Thermal effects of acceleration through random classical radiation

The thermal effects of acceleration found by Davies and Unruh within quantum field theory are shown to exist within random classical radiation. The two-field correlation functions for random classical radiation are used as the basis for investigating the spectrum of radiation observed at an accelerating point detector. An observer with proper acceleration $a$ relative to the Lorentz-invariant spectrum of random classical scalar zero-point radiation finds a spectrum identical with that given by Planck's law for scalar thermal radiation where the temperature is related to the acceleration by $T=\frac{\hslash a}{2\pi \mathrm{ck}}$. An observer with proper acceleration $a$ relative to the Lorentz-invariant spectrum of random classical electromagnetic radiation finds a stationary radiation spectrum which is not Planck's spectrum.
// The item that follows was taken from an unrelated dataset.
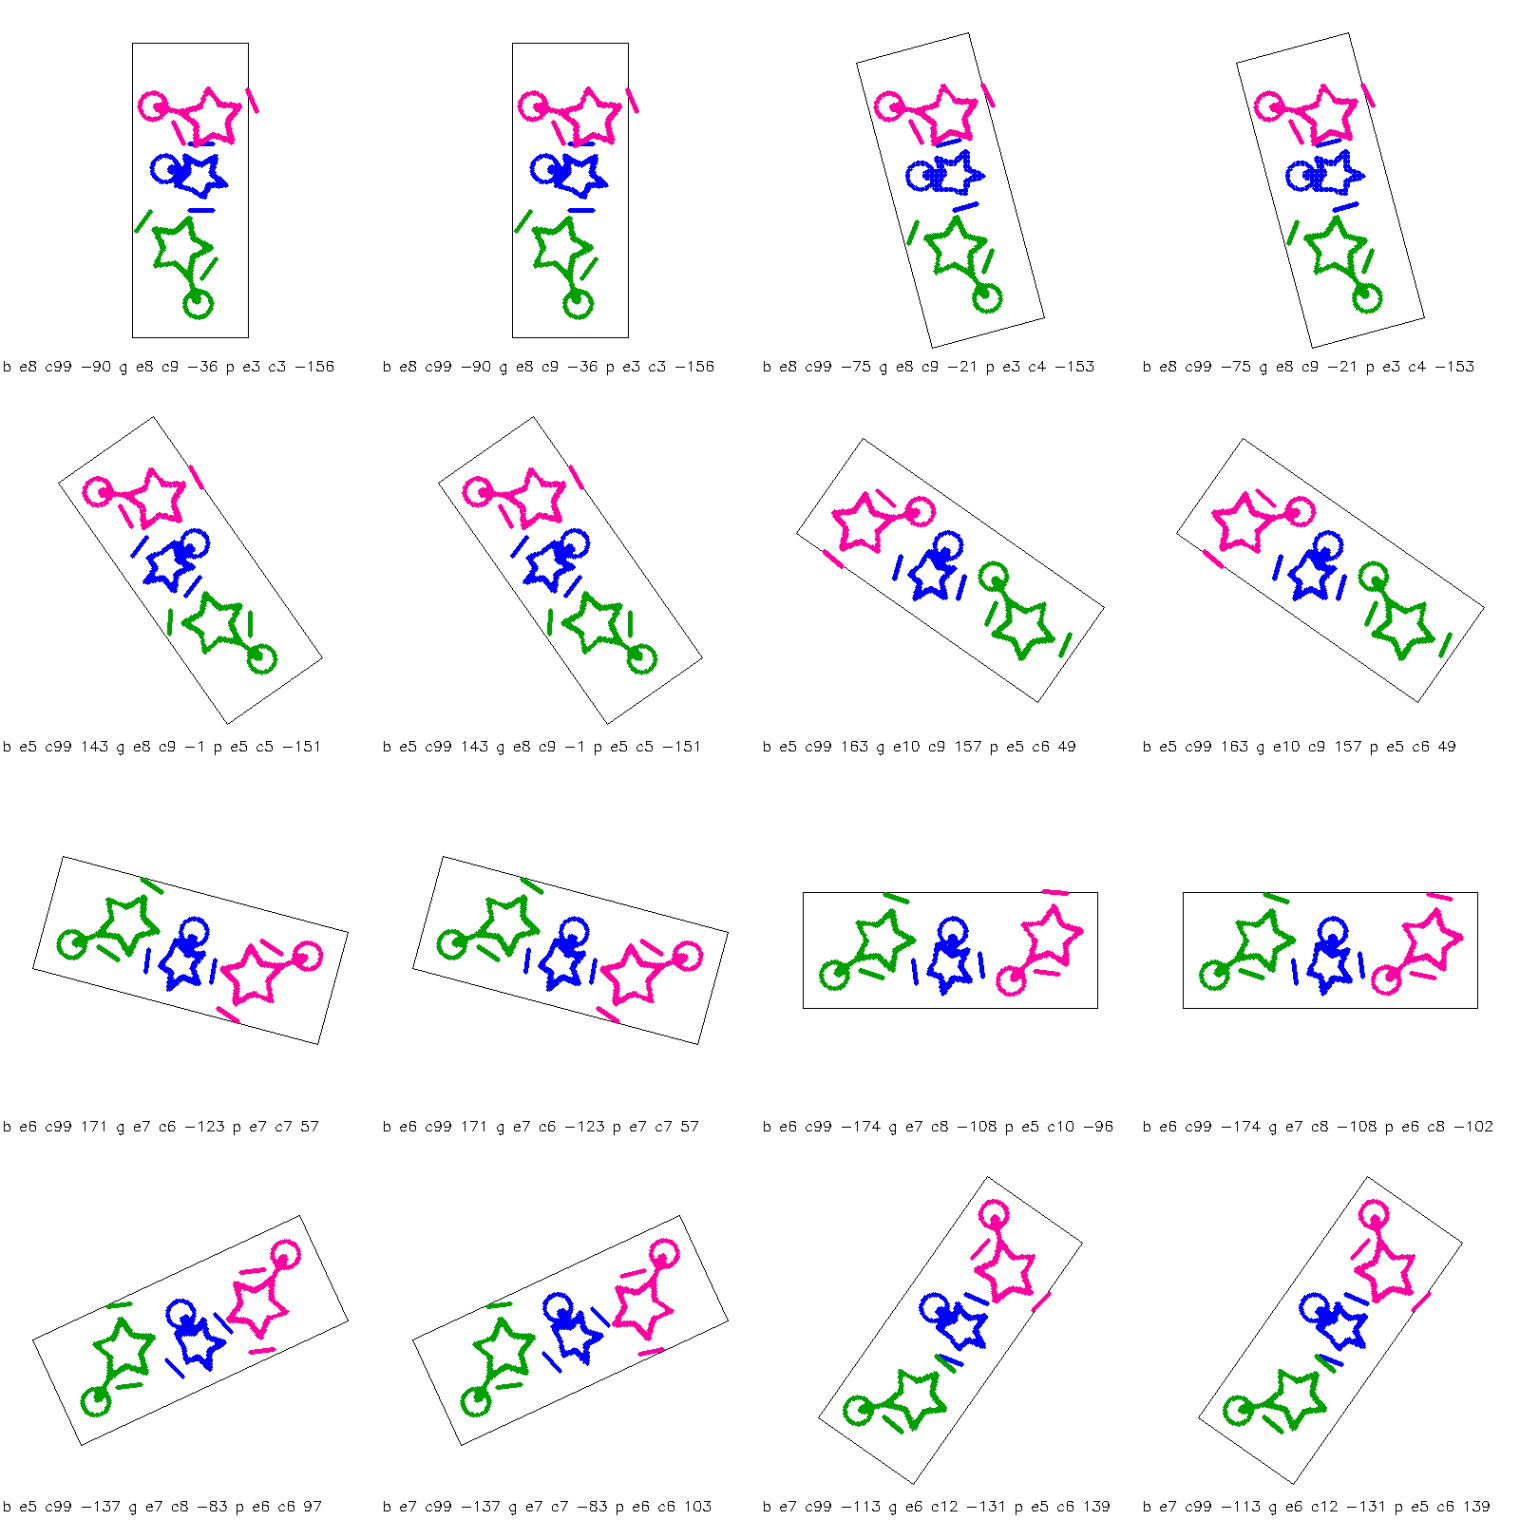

Rather, the observed spectrum in the electromagnetic case contains a term agreeing with Planck's electromagnetic spectrum plus an additional term. This spectrum for the electromagnetic case appears in the work of Candelas and Deutsch for an accelerating mirror and corresponds to thermal radiation in the non-Minkowskian space-time of the accelerating observer. The calculations reported here involve an entirely classical point of view, but are shown to have immediate connections with quantum field theory.